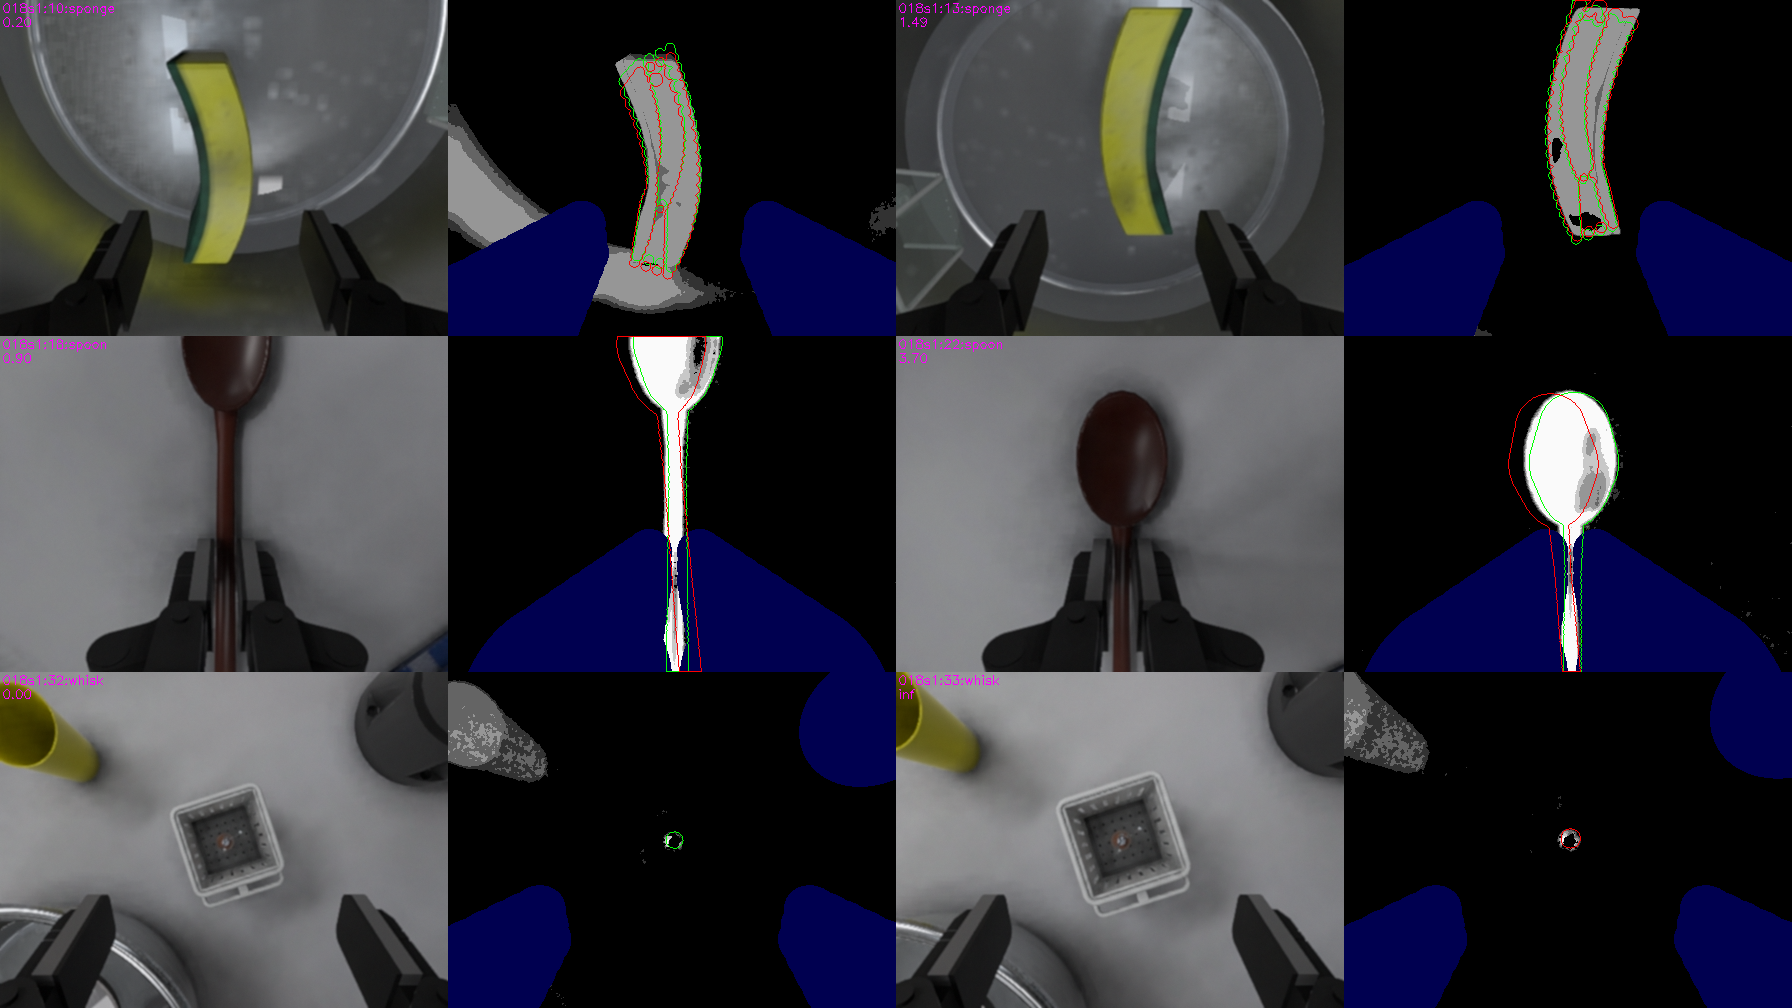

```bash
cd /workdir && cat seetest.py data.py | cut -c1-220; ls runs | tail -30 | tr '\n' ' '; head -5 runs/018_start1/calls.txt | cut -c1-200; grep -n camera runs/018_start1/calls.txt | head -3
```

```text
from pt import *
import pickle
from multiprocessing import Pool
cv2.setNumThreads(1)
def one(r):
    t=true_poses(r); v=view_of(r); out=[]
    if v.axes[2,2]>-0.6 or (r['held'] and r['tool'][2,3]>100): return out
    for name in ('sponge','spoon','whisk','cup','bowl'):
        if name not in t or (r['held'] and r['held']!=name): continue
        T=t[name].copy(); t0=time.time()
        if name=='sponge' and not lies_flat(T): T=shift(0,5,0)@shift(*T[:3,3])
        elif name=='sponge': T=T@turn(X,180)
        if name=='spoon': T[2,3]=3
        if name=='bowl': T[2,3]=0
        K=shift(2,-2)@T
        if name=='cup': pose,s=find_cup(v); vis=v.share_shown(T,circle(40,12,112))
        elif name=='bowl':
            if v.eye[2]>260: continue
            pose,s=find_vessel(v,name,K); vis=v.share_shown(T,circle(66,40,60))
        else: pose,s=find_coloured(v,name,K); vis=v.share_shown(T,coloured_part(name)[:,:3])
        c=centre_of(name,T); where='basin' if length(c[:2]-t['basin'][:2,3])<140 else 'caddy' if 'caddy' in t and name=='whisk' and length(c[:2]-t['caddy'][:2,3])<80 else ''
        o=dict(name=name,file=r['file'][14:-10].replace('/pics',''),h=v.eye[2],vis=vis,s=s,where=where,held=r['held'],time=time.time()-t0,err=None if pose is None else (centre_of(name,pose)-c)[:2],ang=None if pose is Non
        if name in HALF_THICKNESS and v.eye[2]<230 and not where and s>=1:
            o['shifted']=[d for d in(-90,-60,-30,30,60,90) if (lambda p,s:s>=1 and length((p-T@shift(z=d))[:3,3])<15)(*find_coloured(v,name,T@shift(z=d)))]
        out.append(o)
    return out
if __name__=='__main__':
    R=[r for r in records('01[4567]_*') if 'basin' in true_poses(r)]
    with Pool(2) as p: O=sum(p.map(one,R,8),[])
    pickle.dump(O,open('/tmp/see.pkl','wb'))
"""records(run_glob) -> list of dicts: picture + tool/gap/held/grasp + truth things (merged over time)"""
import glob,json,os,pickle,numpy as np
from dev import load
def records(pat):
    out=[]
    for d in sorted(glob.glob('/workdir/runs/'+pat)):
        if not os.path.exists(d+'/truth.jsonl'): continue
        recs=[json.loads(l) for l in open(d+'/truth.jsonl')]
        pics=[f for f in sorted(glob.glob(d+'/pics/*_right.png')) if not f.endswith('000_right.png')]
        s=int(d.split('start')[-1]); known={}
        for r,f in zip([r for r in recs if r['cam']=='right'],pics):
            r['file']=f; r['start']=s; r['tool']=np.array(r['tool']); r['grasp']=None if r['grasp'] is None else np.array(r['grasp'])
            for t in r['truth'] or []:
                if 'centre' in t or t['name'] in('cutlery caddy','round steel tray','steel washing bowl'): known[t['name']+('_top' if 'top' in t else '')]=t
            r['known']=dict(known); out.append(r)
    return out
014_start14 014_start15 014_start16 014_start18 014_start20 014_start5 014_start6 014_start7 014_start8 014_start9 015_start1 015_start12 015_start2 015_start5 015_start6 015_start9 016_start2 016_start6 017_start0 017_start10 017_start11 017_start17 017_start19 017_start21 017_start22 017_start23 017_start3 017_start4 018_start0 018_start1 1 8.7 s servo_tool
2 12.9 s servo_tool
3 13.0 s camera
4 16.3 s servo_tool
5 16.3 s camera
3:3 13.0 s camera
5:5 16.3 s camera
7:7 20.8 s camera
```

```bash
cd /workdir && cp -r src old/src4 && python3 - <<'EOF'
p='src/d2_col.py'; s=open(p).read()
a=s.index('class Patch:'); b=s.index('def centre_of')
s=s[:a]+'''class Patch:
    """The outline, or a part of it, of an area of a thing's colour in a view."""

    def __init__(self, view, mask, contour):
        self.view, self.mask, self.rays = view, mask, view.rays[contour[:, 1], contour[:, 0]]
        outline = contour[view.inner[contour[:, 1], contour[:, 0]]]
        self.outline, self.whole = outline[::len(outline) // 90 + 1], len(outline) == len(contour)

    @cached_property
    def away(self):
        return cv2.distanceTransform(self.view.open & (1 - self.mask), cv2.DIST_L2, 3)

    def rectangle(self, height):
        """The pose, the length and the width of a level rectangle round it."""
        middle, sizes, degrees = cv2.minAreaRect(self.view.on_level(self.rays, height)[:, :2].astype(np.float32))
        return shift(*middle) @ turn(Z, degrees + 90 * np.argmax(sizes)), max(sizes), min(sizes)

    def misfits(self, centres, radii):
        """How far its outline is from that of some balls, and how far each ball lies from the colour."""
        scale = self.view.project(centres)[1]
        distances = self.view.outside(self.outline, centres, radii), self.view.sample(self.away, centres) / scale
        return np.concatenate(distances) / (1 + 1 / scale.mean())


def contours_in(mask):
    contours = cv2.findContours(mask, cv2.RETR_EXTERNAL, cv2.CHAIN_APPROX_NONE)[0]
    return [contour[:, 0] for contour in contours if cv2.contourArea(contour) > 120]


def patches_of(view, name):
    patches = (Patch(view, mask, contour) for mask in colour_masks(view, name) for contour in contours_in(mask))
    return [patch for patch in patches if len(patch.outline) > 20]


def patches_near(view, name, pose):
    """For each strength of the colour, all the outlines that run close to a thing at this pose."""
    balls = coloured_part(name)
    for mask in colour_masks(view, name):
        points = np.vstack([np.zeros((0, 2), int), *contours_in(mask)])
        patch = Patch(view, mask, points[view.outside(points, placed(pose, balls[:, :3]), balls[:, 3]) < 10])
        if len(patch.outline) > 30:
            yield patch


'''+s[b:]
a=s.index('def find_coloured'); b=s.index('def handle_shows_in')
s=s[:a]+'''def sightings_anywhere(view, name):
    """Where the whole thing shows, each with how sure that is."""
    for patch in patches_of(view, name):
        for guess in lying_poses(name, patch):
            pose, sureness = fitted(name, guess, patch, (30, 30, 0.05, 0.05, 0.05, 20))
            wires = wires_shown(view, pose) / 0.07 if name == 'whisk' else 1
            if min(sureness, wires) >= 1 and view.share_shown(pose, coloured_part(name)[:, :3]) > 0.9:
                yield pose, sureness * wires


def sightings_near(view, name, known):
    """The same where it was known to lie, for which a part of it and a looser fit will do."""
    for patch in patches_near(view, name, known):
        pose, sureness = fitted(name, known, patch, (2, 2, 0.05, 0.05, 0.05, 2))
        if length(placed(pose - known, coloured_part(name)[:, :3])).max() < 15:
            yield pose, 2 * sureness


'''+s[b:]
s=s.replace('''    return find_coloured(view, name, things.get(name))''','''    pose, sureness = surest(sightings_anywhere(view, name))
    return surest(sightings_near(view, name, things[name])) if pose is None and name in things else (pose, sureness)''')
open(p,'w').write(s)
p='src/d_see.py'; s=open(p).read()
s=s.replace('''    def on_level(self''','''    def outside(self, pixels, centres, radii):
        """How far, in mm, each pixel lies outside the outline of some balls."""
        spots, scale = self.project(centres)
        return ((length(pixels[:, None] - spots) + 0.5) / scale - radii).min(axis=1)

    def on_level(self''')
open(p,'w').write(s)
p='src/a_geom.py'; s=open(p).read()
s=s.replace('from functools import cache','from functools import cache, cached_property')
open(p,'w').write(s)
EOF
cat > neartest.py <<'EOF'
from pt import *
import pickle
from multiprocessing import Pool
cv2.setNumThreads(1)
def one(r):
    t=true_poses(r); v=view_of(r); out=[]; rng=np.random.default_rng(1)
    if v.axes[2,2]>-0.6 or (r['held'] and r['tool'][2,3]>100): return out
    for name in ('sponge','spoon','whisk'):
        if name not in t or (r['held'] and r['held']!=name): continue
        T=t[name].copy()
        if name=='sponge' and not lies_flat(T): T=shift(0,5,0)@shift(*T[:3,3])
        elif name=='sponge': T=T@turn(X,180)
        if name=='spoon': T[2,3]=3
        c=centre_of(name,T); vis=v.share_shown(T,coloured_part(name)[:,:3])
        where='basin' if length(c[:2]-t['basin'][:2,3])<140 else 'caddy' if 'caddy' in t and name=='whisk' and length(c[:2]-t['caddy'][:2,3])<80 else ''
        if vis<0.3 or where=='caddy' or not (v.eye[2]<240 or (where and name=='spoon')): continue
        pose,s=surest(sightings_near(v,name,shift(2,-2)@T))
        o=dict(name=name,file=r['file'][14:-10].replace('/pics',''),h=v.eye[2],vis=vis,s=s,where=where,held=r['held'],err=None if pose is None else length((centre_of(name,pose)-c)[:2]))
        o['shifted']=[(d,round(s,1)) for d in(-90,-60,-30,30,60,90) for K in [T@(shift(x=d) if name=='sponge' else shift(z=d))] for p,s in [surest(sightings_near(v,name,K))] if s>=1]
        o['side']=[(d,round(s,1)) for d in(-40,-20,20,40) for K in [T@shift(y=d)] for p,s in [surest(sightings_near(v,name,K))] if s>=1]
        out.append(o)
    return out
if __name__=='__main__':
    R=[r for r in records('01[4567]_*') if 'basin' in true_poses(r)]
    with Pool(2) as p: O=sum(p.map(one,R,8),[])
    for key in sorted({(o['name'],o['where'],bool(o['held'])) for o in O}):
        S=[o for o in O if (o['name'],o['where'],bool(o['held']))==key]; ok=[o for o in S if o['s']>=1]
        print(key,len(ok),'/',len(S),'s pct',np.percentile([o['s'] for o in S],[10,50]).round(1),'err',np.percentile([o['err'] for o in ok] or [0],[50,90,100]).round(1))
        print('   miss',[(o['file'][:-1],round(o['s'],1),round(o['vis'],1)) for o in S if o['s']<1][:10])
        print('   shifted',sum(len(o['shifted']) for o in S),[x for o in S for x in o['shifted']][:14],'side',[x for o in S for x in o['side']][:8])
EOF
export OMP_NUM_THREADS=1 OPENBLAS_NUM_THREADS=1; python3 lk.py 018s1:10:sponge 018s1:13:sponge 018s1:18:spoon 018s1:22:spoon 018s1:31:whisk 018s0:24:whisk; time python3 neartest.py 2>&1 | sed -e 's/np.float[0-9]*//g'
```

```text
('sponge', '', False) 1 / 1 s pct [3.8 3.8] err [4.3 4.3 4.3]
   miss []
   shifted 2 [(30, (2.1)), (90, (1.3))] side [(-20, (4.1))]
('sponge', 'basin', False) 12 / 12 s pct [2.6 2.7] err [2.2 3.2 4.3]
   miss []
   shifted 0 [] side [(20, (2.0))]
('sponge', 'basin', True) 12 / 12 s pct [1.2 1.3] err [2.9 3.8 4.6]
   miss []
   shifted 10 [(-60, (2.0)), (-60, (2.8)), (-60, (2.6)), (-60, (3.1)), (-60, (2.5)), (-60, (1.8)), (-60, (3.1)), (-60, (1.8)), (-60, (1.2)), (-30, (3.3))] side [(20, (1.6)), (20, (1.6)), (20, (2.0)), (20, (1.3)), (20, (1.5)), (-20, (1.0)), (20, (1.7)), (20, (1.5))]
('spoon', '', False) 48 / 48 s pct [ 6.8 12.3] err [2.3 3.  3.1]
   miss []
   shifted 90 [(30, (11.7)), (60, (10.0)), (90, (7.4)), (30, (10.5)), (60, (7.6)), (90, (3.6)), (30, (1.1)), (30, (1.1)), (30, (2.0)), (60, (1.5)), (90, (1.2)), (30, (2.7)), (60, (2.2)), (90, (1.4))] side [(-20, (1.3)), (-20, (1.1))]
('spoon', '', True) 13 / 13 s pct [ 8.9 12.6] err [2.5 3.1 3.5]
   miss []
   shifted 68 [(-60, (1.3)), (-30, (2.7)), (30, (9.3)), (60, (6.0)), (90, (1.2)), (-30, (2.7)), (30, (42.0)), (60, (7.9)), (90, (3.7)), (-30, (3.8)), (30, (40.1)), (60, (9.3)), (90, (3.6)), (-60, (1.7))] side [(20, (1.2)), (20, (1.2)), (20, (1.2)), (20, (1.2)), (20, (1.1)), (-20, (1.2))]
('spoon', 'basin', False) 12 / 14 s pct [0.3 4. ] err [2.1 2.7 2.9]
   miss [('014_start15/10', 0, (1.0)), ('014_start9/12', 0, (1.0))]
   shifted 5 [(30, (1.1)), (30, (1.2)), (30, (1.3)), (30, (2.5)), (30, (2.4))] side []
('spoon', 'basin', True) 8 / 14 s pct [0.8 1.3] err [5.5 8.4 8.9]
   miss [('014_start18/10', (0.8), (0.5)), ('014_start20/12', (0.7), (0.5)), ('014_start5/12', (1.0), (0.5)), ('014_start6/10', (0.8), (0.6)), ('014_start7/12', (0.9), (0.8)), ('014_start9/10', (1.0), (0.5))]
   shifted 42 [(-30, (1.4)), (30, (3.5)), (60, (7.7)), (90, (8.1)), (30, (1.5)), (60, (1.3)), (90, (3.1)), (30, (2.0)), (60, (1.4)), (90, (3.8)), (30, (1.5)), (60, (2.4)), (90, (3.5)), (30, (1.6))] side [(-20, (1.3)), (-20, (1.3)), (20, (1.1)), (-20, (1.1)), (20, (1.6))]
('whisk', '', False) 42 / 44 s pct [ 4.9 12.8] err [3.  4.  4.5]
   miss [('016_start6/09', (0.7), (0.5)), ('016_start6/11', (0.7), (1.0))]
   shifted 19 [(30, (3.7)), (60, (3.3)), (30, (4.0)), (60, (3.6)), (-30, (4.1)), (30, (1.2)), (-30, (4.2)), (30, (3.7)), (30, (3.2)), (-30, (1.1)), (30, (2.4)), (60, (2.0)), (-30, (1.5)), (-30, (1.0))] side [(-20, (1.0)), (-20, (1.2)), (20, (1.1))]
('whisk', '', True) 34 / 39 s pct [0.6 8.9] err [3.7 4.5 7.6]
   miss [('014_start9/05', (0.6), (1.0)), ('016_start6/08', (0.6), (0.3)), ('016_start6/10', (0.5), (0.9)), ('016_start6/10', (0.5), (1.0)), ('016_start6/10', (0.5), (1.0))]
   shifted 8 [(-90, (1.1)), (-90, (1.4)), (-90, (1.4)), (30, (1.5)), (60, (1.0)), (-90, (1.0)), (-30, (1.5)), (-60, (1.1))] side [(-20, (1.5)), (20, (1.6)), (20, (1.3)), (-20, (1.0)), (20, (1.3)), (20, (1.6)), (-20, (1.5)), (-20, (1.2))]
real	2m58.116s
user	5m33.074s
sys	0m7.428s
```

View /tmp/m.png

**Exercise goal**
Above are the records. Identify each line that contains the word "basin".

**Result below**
        c=centre_of(name,T); where='basin' if length(c[:2]-t['basin'][:2,3])<140 else 'caddy' if 'caddy' in t and name=='whisk' and length(c[:2]-t['caddy'][:2,3])<80 else ''
    R=[r for r in records('01[4567]_*') if 'basin' in true_poses(r)]
        where='basin' if length(c[:2]-t['basin'][:2,3])<140 else 'caddy' if 'caddy' in t and name=='whisk' and length(c[:2]-t['caddy'][:2,3])<80 else ''
    R=[r for r in records('01[4567]_*') if 'basin' in true_poses(r)]
('sponge', 'basin', False) 12 / 12 s pct [2.6 2.7] err [2.2 3.2 4.3]
('sponge', 'basin', True) 12 / 12 s pct [1.2 1.3] err [2.9 3.8 4.6]
('spoon', 'basin', False) 12 / 14 s pct [0.3 4. ] err [2.1 2.7 2.9]
('spoon', 'basin', True) 8 / 14 s pct [0.8 1.3] err [5.5 8.4 8.9]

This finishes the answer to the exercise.